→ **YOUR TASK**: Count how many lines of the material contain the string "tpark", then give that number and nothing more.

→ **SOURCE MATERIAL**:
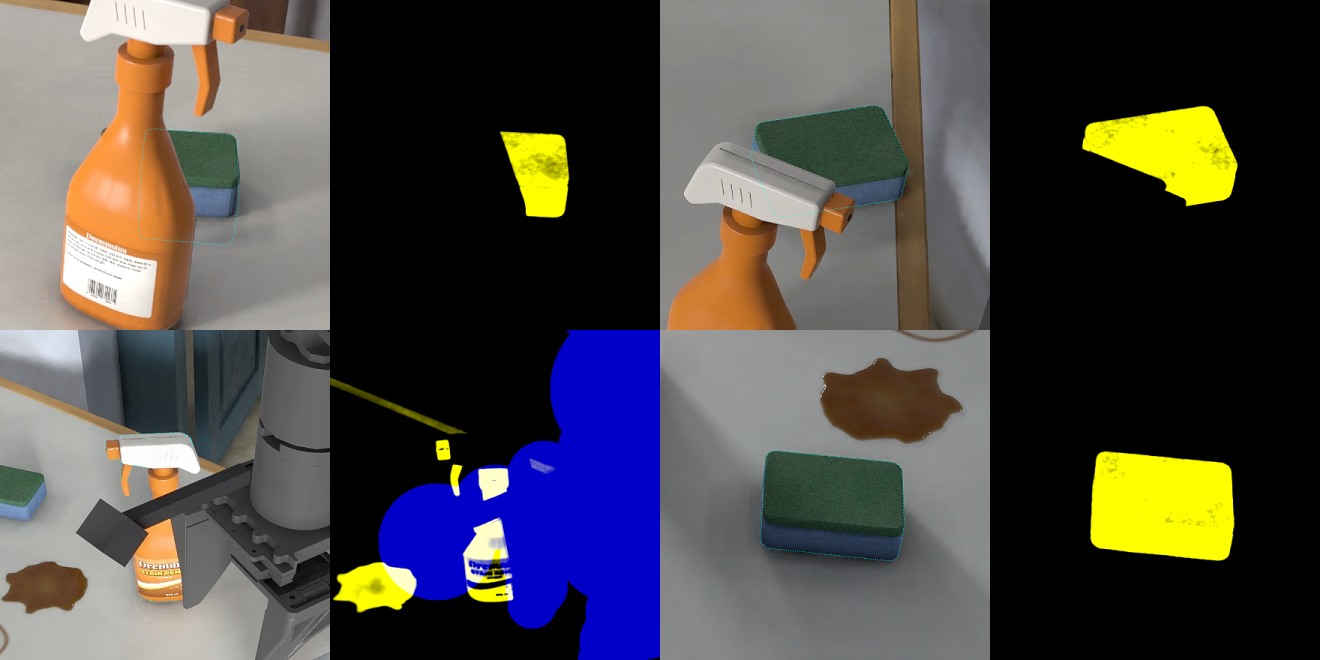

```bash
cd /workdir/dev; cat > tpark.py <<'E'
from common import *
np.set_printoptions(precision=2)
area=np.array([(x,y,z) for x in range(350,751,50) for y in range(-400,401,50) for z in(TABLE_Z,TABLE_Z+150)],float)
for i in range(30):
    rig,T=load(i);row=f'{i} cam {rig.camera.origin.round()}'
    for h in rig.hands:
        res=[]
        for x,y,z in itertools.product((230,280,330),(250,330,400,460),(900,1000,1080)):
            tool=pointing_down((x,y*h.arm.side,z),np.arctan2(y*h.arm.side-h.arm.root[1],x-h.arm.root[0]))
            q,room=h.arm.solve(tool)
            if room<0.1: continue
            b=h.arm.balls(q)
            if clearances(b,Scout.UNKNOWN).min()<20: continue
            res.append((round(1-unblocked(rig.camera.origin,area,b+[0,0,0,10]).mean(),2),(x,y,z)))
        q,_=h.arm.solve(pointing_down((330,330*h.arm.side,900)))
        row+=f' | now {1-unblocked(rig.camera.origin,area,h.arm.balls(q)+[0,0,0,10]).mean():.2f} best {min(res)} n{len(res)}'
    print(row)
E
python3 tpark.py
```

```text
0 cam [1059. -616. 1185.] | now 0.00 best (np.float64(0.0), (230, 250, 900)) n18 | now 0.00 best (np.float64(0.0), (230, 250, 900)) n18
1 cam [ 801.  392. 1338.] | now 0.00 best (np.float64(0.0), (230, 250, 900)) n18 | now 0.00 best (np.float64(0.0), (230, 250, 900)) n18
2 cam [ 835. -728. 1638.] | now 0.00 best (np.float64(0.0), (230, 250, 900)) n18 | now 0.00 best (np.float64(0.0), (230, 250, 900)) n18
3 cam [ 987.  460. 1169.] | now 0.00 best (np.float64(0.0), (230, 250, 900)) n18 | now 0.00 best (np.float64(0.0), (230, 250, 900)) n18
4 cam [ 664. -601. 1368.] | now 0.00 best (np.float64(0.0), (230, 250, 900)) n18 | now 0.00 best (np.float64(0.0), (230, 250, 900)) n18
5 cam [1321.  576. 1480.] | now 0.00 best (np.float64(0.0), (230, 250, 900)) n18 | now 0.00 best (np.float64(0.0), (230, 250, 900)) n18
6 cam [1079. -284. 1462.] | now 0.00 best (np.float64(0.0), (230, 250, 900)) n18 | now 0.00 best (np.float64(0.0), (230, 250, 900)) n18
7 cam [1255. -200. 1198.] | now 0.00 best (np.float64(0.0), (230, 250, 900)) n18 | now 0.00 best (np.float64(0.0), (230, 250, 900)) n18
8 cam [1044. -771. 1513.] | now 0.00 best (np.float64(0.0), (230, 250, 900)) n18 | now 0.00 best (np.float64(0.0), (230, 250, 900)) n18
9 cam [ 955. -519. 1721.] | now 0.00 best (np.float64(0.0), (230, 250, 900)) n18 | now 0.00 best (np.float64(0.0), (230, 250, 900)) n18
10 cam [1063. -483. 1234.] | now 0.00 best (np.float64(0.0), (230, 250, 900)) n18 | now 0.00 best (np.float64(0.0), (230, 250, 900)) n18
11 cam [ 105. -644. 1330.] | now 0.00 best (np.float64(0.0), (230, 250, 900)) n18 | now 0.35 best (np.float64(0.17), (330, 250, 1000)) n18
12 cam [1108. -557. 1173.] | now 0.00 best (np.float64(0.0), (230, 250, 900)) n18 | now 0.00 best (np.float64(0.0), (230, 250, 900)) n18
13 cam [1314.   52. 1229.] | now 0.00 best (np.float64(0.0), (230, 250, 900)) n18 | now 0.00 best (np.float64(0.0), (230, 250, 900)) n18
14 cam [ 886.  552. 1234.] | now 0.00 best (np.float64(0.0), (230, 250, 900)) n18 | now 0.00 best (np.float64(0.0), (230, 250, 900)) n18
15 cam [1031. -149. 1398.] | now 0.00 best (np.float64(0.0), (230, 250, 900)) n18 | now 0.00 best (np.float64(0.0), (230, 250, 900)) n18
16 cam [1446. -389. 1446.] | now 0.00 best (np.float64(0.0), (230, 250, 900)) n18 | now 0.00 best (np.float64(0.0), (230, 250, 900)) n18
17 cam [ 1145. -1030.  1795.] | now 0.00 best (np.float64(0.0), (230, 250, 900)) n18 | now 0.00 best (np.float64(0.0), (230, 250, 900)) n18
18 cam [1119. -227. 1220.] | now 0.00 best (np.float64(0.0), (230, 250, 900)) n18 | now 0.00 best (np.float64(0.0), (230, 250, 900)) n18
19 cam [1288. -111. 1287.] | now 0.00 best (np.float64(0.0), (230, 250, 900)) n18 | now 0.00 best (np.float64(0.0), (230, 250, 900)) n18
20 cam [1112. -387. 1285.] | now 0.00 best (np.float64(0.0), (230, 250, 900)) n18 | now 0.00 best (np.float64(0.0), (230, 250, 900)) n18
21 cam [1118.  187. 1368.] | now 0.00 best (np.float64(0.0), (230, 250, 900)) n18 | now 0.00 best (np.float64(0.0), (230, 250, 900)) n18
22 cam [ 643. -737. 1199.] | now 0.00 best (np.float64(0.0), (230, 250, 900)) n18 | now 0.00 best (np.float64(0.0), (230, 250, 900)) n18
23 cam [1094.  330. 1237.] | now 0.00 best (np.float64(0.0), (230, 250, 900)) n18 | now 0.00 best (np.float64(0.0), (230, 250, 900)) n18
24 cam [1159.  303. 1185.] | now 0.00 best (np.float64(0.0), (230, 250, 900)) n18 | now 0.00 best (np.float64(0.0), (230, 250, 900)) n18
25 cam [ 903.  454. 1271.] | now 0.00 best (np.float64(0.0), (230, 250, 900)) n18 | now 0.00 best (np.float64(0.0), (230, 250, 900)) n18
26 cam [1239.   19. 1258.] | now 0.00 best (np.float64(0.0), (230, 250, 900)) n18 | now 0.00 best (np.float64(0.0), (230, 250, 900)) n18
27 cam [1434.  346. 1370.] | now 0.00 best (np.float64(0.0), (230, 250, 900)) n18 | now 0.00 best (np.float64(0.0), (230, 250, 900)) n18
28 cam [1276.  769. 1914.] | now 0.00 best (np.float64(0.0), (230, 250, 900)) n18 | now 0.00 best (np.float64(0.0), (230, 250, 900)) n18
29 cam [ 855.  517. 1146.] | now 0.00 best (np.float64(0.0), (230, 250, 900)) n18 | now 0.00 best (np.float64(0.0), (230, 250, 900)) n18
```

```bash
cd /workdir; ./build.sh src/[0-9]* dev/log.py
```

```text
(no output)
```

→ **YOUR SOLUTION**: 2